There is a post-birth checklist to step through, so the notetaking began: time of birth, first standing, first nursing, dip the umbilical cord, etc. All of this while sitting on your hands as much as possible and observing from a distance, to allow bonding. Disa did good: got pregnant on the first breeding, and her delivery was "textbook" quick and clean.

This was Disa's third pregnancy and third daughter, all by the same gray champion herdsire, Aussie Rockford. Hence, we're considering the name "Trinity." She is of solid coloring, whereas her two older sisters are light/medium rose gray, with unique markings. [photo: Ladyhawke greets her little sister.]

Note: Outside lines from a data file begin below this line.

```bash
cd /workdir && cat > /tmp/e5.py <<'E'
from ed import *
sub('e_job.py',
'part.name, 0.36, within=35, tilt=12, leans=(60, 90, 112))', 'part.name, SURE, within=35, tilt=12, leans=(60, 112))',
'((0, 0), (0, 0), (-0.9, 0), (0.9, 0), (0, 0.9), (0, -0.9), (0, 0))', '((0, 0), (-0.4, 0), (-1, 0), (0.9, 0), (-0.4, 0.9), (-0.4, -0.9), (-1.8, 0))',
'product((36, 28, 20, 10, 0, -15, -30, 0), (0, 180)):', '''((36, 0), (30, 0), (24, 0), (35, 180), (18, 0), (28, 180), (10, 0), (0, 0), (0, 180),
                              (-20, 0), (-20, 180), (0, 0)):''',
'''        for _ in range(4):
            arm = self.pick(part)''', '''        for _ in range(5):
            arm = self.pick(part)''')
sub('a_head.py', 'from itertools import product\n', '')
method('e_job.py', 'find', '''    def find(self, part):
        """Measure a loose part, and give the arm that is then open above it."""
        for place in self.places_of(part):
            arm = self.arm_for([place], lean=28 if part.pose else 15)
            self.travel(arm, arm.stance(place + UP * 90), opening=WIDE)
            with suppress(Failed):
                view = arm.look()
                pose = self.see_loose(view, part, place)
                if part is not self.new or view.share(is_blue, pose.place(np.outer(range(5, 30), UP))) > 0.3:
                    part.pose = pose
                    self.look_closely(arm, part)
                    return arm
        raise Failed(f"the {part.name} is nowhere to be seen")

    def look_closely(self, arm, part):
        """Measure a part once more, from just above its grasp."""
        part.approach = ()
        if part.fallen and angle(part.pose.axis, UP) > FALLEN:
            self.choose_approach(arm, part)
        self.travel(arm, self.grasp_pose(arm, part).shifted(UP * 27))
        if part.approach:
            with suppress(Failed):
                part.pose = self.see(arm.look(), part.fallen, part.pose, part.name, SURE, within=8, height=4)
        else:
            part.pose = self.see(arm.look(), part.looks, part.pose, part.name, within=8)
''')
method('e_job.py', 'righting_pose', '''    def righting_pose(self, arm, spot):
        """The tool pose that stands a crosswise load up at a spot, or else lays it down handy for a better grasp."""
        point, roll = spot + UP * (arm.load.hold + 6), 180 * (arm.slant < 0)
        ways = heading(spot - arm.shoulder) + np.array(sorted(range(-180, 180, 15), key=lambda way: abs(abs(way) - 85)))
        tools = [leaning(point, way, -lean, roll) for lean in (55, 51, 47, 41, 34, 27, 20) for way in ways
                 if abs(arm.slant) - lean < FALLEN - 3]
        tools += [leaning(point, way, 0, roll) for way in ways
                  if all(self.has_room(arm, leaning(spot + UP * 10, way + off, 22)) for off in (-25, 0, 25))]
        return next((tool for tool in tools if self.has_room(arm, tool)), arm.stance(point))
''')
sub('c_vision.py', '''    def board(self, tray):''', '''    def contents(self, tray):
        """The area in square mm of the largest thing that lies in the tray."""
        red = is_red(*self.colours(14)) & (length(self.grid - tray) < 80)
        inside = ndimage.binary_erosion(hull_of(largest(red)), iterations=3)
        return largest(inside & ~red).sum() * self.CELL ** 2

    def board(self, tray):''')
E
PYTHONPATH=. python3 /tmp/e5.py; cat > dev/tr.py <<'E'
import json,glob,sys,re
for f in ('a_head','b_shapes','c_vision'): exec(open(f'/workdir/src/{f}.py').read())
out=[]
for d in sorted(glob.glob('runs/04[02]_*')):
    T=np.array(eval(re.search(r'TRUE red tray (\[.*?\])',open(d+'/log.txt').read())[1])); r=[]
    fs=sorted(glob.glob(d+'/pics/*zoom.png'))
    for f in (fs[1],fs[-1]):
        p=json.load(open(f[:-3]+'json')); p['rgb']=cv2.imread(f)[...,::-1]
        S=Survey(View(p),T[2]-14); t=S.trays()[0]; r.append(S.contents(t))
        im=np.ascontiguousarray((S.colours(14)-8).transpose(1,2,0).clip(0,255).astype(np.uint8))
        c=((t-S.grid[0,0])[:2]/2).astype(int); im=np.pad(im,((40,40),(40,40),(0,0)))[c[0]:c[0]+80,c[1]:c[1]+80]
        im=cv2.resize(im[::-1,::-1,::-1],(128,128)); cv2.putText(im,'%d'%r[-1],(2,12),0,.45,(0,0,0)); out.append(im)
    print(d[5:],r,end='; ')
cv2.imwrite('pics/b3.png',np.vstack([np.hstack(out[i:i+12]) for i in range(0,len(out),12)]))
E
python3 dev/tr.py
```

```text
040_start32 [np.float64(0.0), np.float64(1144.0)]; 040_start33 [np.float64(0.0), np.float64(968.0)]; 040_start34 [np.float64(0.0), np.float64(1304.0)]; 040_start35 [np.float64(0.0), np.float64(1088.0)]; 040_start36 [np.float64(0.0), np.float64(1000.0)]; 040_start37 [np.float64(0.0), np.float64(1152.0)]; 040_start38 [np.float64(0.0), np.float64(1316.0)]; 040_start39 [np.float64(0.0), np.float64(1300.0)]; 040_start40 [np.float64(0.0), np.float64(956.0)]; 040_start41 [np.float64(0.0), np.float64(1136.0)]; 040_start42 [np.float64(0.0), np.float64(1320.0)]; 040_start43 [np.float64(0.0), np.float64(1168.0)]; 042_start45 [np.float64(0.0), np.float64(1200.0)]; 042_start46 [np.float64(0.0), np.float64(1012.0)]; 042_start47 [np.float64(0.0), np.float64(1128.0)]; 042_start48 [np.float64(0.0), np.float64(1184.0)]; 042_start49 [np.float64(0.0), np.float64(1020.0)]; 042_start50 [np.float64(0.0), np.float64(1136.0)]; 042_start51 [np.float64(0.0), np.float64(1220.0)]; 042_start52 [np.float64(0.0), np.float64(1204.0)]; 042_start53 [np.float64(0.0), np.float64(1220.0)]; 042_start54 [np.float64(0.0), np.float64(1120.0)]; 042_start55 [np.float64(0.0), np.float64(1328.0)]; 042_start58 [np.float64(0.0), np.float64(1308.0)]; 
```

Night temperatures are in the low 50s, and since crias do not regulate their body temp well the first week, I put a jacket on our new little girl. It's a toddler-size flannel one that I got at a thrift store and cut off the sleeves, buttoning along her back. She only needed it for the first couple of nights.

One Down, Two to Go
Windancer is a small-framed dam and it looks like she swallowed a watermelon. However, it was Fabia that birthed next, in 15 minutes from start to finish. Like Disa, she's a push-button dam: one breeding, quick delivery, and she knows what to do. This time Fabia was in the field (with Disa, her baby, and Windancer) -- they are so much happier there than being confined, stressed and nervous, in a pen away from their herd. I was watching through binoculars as she paused in her grazing and began pushing. Fabia lay down a couple of times, readjusting.

By the time I got out there with cria kit, towels, etc, the baby was on the ground, cushed (sitting upright). Only when she rolled to her side to stretch did I discover that we had another girl (!), and almost the identical color of Disa's cria. Again, the papa is Rockford, and Fabia is also gray, but their daughter (the 5th pairing of these two) is dark brown with black points. Wow, half-sisters and so very similar!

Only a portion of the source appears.